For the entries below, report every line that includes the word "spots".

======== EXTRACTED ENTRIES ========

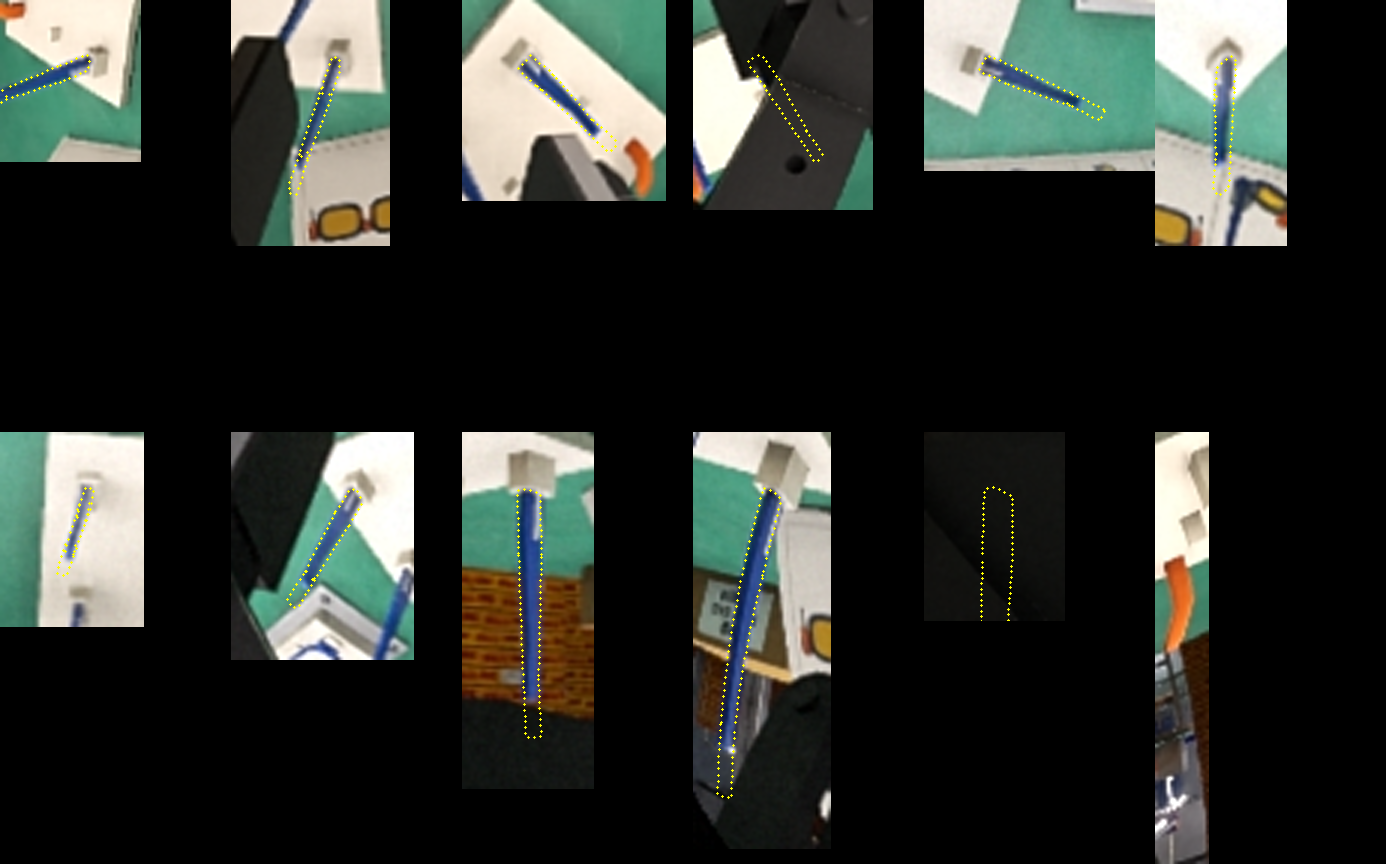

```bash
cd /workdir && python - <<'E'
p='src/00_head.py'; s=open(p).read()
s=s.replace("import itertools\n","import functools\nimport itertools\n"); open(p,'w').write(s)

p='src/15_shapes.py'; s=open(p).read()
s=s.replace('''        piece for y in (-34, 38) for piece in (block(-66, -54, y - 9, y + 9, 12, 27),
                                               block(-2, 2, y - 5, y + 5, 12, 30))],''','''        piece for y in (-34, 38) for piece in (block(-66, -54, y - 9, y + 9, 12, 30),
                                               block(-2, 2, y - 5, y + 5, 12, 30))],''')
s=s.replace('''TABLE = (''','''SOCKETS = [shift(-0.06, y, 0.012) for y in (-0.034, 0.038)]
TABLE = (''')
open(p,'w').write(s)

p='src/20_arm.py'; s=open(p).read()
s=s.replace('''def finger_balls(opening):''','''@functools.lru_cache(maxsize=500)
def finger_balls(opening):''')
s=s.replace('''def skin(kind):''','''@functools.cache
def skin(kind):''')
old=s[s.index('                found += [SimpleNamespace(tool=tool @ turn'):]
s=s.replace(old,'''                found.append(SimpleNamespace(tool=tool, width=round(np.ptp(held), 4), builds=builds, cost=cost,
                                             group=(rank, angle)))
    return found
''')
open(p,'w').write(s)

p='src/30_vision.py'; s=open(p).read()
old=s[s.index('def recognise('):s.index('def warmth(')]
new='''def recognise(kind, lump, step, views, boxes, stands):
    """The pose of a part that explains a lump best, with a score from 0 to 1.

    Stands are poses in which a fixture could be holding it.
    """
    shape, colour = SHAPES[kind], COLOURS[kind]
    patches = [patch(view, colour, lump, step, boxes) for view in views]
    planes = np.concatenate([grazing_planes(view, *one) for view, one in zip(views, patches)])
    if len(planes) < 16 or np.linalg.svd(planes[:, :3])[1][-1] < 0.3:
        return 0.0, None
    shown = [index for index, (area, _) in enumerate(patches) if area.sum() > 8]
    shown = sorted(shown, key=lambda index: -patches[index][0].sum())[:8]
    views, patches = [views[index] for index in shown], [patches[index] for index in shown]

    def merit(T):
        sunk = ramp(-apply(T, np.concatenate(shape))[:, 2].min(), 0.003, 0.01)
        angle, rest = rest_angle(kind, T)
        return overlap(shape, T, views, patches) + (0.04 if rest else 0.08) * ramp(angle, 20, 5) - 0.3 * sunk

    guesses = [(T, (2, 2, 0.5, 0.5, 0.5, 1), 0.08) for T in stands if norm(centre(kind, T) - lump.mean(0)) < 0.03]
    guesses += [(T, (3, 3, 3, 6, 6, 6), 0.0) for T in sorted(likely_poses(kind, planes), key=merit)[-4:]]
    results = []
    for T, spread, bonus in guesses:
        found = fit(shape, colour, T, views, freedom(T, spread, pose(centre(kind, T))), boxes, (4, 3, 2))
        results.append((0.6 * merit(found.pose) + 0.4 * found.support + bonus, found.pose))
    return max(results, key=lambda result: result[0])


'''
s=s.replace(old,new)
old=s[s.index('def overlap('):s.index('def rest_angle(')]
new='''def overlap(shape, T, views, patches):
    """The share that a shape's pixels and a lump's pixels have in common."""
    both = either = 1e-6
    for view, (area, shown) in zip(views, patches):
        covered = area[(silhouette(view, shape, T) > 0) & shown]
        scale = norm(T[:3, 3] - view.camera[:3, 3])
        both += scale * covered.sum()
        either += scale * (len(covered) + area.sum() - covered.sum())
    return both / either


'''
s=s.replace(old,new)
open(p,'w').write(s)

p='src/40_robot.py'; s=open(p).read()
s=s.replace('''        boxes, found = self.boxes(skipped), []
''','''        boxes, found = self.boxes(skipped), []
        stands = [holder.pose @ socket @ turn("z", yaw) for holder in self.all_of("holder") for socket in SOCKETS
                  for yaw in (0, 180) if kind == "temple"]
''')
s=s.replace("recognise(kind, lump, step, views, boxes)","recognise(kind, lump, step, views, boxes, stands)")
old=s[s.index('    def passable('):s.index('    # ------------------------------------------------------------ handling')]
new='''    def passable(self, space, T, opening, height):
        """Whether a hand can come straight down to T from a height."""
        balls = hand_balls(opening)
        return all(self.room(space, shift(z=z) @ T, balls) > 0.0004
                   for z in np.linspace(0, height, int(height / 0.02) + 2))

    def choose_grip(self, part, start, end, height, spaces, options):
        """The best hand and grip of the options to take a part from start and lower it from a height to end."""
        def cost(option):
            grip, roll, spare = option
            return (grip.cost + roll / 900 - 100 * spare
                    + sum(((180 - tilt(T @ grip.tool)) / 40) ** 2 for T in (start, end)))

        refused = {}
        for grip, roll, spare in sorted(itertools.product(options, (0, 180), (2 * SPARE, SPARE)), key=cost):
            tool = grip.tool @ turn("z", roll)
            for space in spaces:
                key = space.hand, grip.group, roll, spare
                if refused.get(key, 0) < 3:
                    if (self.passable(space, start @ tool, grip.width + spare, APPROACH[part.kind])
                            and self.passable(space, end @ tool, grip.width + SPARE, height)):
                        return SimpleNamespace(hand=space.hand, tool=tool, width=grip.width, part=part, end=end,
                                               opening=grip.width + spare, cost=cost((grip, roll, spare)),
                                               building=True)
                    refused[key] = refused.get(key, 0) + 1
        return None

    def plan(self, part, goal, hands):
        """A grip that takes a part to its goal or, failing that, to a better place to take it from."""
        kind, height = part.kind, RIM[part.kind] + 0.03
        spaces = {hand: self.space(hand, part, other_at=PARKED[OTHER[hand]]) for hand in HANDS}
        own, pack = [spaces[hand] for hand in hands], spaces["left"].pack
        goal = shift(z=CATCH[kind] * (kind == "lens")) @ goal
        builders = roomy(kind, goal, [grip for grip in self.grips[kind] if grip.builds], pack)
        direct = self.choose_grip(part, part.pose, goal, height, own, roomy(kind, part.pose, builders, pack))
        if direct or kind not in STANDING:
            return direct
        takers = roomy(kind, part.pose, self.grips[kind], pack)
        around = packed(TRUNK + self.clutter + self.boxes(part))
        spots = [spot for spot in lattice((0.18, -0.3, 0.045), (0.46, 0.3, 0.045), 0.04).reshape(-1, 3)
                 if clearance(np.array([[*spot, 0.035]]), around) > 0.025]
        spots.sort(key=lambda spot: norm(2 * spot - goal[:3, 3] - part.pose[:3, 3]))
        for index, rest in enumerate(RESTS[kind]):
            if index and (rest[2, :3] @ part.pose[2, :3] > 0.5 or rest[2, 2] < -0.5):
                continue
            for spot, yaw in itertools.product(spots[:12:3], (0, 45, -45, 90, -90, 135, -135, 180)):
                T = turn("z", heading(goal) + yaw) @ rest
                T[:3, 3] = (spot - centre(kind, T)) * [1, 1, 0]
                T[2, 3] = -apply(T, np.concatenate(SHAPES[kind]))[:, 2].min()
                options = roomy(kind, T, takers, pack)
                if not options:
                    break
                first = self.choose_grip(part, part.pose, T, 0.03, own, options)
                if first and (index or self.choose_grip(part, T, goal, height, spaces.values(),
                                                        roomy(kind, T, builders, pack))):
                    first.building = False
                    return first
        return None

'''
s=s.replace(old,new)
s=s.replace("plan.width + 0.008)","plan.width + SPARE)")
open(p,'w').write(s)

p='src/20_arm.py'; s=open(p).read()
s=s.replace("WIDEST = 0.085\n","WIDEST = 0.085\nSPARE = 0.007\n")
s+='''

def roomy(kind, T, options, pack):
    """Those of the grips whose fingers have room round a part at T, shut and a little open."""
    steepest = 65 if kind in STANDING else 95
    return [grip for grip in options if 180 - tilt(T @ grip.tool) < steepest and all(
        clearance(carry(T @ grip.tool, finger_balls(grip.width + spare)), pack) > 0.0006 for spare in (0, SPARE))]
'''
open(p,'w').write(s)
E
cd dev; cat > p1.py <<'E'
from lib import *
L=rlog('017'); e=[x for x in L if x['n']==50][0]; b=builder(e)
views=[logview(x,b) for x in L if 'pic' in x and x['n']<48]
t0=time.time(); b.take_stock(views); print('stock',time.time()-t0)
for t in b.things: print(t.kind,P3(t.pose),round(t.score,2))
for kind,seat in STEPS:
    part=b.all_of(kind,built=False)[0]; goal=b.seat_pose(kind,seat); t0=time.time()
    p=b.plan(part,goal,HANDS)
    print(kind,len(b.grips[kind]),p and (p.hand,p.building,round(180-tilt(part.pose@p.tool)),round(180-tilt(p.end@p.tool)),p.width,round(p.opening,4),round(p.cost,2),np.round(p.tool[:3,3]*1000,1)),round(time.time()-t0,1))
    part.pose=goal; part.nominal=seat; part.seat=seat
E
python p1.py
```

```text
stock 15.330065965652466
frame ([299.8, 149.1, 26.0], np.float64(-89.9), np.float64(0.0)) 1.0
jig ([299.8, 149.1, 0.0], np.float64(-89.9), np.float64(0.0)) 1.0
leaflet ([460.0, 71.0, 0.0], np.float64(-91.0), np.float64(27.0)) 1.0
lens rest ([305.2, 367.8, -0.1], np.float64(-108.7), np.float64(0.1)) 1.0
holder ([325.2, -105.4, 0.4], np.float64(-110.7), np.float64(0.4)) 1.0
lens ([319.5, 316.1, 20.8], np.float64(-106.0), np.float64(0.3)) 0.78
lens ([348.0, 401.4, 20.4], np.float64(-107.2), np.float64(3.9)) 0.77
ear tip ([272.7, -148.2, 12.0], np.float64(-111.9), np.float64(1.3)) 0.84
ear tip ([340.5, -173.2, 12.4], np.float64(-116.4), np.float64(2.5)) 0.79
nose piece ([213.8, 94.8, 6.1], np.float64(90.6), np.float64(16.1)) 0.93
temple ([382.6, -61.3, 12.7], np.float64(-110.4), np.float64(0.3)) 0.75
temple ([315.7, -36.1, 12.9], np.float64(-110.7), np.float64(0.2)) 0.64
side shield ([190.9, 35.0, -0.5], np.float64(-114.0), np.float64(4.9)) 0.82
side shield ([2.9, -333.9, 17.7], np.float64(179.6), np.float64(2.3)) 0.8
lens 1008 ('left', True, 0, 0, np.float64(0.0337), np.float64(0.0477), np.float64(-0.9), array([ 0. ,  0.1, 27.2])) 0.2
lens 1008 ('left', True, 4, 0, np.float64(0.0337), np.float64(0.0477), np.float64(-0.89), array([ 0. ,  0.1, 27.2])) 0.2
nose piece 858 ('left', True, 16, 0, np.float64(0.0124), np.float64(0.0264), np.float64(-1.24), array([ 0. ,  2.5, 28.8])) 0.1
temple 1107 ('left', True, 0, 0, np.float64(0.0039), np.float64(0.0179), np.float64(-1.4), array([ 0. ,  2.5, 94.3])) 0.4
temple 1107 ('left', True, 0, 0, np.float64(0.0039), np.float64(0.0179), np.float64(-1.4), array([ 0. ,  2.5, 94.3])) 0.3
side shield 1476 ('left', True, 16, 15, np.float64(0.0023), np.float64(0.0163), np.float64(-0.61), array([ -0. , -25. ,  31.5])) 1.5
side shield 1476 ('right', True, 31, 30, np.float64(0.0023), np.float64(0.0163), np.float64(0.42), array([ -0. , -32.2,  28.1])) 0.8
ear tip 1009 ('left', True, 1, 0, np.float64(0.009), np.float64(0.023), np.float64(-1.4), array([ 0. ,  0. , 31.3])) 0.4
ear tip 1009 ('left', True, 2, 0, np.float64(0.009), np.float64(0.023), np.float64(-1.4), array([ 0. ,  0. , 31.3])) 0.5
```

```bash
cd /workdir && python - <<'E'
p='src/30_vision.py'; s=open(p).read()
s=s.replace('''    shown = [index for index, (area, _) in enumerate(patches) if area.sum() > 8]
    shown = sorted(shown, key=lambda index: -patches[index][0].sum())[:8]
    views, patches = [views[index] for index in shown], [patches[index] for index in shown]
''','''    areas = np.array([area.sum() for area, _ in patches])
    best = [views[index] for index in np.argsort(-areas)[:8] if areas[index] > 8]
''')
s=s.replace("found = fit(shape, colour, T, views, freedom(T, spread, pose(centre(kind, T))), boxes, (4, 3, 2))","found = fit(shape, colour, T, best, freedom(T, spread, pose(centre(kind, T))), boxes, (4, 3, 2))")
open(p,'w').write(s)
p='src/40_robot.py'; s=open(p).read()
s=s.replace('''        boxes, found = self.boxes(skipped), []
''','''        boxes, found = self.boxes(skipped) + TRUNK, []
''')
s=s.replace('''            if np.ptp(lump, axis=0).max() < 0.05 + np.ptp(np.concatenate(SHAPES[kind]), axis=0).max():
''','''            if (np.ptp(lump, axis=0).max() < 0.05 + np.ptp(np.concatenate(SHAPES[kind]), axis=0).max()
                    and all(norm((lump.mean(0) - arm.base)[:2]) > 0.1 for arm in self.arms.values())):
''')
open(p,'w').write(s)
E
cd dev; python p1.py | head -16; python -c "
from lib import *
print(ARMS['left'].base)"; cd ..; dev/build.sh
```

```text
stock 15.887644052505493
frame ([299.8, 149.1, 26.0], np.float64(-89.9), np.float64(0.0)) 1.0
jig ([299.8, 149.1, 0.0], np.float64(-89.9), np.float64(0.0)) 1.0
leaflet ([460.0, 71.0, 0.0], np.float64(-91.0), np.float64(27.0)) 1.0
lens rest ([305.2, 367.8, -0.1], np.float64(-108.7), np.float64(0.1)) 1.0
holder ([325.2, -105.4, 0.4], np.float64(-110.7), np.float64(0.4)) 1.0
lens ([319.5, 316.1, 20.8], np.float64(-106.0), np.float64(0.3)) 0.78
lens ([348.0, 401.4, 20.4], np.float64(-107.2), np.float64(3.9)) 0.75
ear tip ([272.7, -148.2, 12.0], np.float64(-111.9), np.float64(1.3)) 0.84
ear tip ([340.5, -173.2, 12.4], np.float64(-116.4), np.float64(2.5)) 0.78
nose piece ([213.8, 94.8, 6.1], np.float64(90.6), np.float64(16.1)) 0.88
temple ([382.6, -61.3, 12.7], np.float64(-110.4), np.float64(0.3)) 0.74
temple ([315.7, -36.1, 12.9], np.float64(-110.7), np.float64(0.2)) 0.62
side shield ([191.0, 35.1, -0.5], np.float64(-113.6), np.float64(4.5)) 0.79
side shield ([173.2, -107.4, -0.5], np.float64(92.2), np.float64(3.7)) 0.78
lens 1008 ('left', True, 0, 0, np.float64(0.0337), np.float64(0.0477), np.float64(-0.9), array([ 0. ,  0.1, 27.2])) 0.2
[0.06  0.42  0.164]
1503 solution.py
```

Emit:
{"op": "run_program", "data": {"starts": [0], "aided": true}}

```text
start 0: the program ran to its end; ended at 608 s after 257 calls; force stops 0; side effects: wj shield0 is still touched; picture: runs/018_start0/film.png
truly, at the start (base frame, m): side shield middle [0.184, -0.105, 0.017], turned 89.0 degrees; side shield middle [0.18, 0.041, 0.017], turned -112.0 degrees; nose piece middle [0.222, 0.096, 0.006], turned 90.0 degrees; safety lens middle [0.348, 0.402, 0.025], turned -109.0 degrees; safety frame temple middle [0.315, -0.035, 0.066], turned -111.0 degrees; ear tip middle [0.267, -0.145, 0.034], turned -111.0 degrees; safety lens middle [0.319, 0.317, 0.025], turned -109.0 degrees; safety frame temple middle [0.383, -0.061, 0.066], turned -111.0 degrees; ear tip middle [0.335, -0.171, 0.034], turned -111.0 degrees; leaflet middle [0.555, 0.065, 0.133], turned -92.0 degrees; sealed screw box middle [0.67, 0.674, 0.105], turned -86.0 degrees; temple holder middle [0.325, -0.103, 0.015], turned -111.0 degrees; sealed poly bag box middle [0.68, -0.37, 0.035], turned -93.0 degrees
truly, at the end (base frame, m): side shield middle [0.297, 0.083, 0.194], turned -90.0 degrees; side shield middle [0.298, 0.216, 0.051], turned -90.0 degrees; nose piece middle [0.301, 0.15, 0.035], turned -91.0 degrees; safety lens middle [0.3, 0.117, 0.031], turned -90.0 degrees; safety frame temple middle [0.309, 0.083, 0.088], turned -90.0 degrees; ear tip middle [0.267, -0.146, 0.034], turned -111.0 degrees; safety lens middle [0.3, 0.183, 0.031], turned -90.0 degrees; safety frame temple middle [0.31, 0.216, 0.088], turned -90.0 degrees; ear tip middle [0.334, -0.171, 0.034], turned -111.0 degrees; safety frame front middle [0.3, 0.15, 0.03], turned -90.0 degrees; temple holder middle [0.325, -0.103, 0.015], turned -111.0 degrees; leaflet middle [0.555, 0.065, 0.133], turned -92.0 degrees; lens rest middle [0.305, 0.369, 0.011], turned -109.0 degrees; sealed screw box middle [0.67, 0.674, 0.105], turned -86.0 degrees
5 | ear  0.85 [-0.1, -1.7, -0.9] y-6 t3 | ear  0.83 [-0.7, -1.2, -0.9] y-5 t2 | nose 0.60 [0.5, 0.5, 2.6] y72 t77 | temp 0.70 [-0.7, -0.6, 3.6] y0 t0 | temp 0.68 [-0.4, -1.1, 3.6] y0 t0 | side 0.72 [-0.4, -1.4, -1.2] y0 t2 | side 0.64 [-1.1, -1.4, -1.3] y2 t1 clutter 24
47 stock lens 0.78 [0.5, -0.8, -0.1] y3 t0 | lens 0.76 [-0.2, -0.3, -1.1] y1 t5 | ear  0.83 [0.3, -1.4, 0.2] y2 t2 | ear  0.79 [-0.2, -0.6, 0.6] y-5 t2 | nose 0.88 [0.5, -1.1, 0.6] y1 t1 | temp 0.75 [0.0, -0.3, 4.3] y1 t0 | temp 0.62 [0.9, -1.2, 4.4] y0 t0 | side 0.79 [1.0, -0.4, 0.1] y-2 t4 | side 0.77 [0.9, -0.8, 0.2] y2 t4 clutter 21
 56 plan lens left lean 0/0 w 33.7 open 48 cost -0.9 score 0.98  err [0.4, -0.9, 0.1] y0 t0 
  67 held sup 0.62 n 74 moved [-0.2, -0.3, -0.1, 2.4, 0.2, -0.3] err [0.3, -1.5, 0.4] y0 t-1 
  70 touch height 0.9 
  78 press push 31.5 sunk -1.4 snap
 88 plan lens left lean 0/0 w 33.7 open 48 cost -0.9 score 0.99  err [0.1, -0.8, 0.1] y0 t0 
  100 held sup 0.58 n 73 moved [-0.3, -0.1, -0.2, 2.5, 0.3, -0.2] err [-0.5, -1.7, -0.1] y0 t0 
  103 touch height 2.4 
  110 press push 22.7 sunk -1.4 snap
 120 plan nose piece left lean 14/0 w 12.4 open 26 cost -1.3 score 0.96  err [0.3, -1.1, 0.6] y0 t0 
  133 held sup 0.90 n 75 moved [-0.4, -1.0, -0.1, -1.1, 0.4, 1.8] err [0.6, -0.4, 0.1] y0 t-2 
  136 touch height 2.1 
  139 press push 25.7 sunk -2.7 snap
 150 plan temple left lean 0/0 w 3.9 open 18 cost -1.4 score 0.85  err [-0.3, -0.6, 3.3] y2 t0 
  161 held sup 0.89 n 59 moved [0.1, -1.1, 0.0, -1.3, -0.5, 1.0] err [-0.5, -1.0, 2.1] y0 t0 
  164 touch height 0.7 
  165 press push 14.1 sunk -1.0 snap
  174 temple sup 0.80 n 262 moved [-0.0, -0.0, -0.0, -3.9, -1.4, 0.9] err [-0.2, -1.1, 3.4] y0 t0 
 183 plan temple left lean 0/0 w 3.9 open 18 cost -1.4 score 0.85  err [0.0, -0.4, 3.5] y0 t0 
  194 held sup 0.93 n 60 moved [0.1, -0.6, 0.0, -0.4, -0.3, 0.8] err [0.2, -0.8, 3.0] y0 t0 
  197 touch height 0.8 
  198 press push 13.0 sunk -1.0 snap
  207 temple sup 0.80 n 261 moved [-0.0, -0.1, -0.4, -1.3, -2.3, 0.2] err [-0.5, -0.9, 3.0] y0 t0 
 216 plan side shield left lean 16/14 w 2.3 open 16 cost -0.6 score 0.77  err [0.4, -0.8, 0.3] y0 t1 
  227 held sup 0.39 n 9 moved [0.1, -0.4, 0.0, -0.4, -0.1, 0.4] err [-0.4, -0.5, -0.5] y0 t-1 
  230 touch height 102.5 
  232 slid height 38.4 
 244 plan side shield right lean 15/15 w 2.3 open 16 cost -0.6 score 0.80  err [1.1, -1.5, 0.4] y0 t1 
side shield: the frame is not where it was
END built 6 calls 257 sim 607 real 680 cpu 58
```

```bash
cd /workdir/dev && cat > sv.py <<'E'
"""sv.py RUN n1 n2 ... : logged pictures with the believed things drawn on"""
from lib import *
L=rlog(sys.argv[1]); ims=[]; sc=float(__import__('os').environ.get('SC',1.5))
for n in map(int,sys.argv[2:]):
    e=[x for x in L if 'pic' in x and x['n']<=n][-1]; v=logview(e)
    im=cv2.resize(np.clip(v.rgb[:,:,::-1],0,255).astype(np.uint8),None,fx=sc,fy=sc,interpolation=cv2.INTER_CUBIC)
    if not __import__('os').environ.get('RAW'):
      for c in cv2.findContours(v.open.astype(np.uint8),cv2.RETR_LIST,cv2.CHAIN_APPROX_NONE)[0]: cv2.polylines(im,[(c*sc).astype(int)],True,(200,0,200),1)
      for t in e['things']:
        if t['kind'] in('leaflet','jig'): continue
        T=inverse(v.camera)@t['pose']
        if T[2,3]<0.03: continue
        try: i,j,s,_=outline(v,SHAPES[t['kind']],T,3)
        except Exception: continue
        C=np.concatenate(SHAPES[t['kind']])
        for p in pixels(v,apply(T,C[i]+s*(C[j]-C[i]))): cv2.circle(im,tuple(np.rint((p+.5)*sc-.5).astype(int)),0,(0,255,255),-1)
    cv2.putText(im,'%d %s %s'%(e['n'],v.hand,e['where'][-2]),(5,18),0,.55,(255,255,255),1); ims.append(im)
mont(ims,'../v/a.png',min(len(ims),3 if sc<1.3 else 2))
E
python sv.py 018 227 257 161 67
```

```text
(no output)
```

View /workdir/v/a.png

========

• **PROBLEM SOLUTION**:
        spots = [spot for spot in lattice((0.18, -0.3, 0.045), (0.46, 0.3, 0.045), 0.04).reshape(-1, 3)
        spots.sort(key=lambda spot: norm(2 * spot - goal[:3, 3] - part.pose[:3, 3]))
            for spot, yaw in itertools.product(spots[:12:3], (0, 45, -45, 90, -90, 135, -135, 180)):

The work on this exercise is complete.